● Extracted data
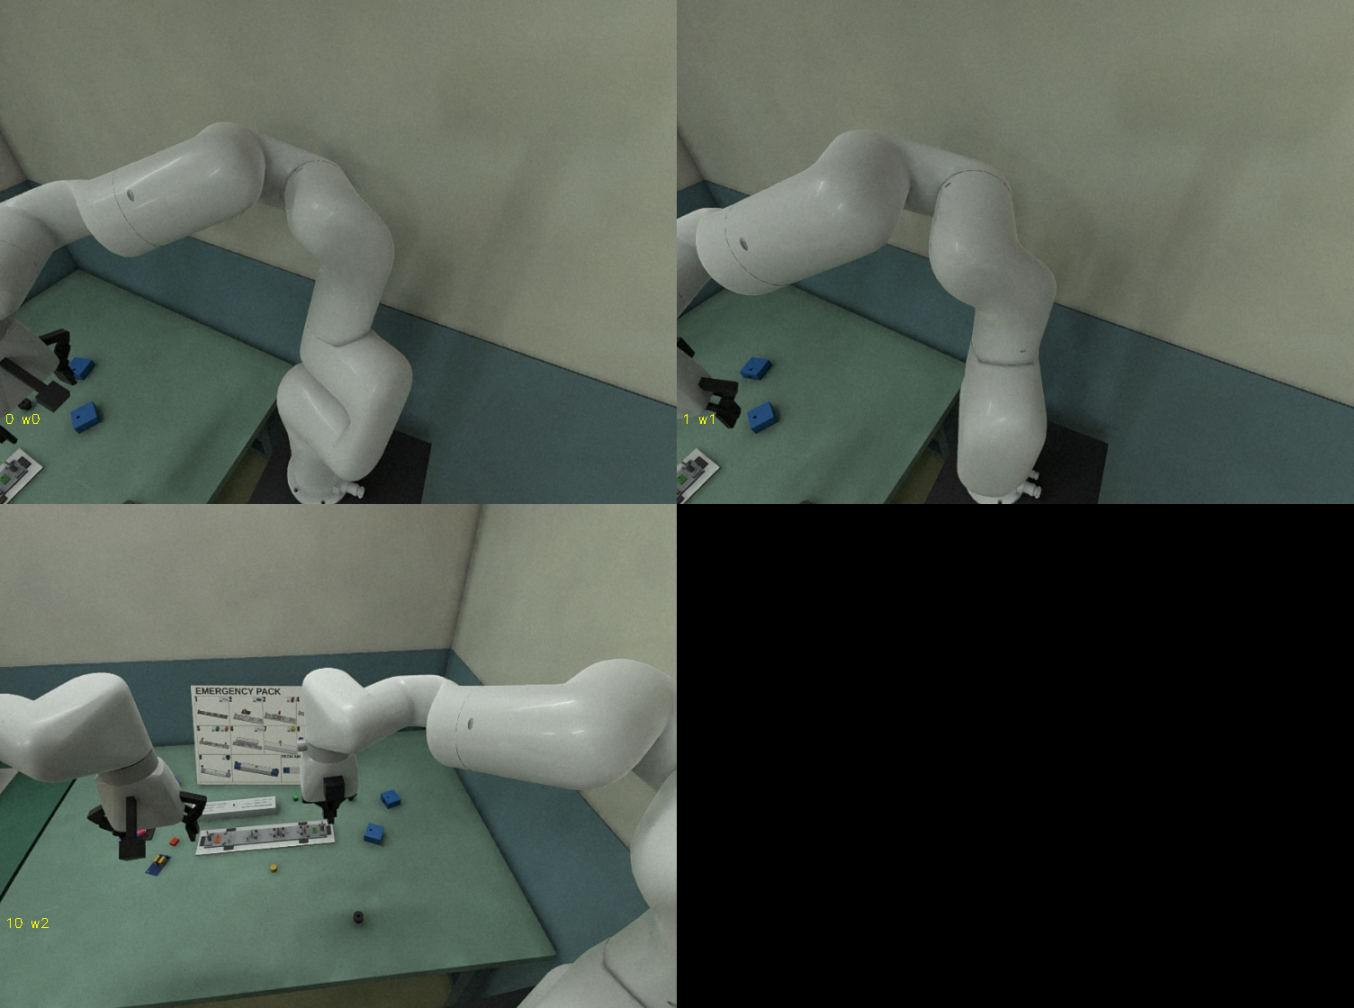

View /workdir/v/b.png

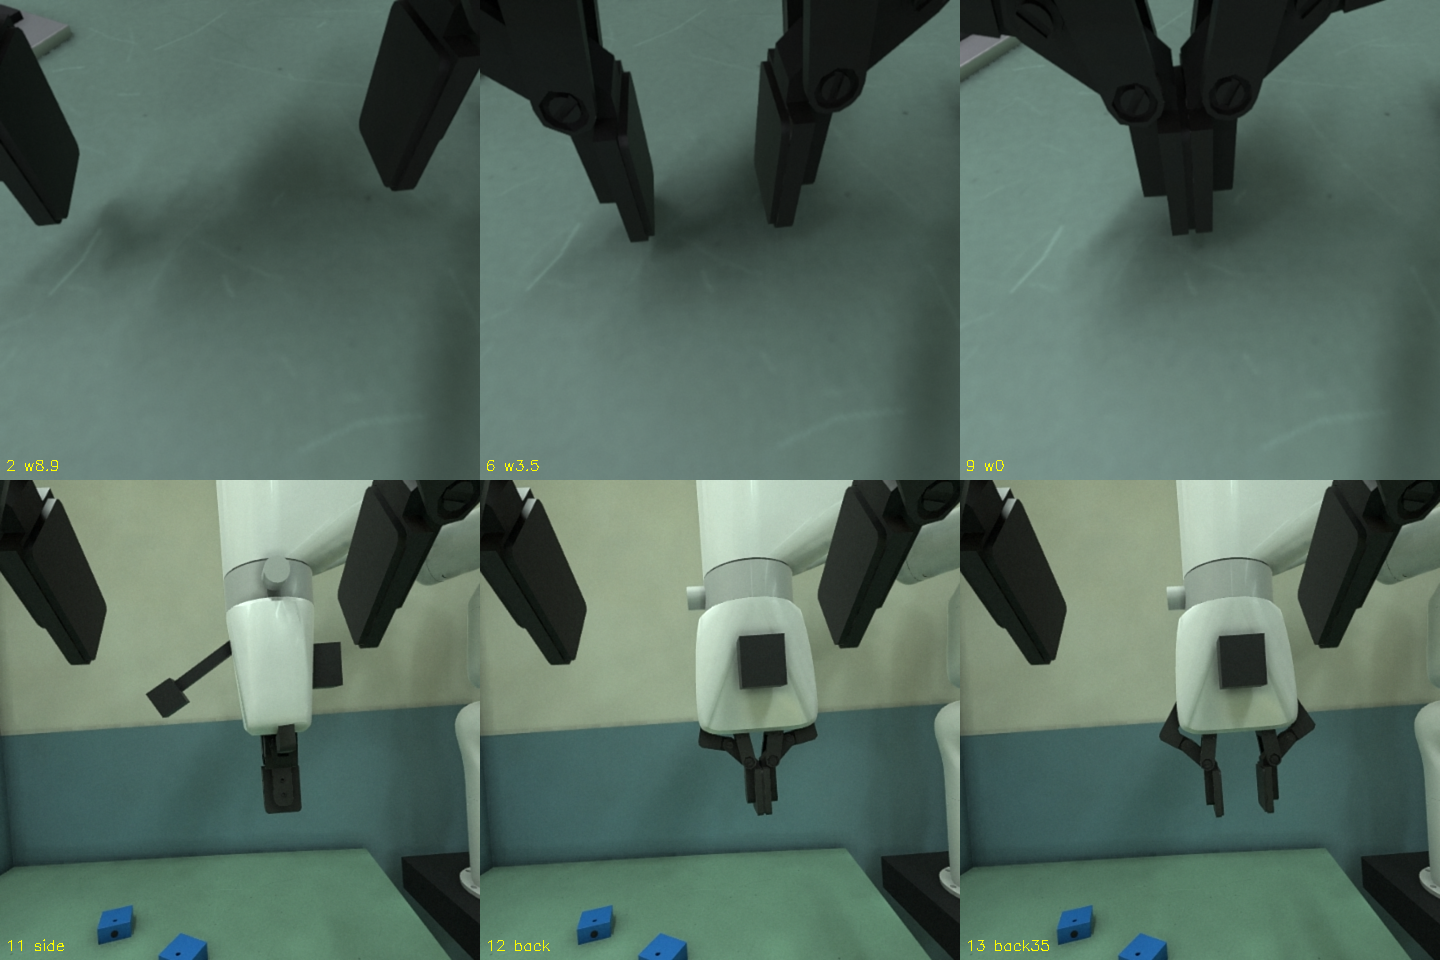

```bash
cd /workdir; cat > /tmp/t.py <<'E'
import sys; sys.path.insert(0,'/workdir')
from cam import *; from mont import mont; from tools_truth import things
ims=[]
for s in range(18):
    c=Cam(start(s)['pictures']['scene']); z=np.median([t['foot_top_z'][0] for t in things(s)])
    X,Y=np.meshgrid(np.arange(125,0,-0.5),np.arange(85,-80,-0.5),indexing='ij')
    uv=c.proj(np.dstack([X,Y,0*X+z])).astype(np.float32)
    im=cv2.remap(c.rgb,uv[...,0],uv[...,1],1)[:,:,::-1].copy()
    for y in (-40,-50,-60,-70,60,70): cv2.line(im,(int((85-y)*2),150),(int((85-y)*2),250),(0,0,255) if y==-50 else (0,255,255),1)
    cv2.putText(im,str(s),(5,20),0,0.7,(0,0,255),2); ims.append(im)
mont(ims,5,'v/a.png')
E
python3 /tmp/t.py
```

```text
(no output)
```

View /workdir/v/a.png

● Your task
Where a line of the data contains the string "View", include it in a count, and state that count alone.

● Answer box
2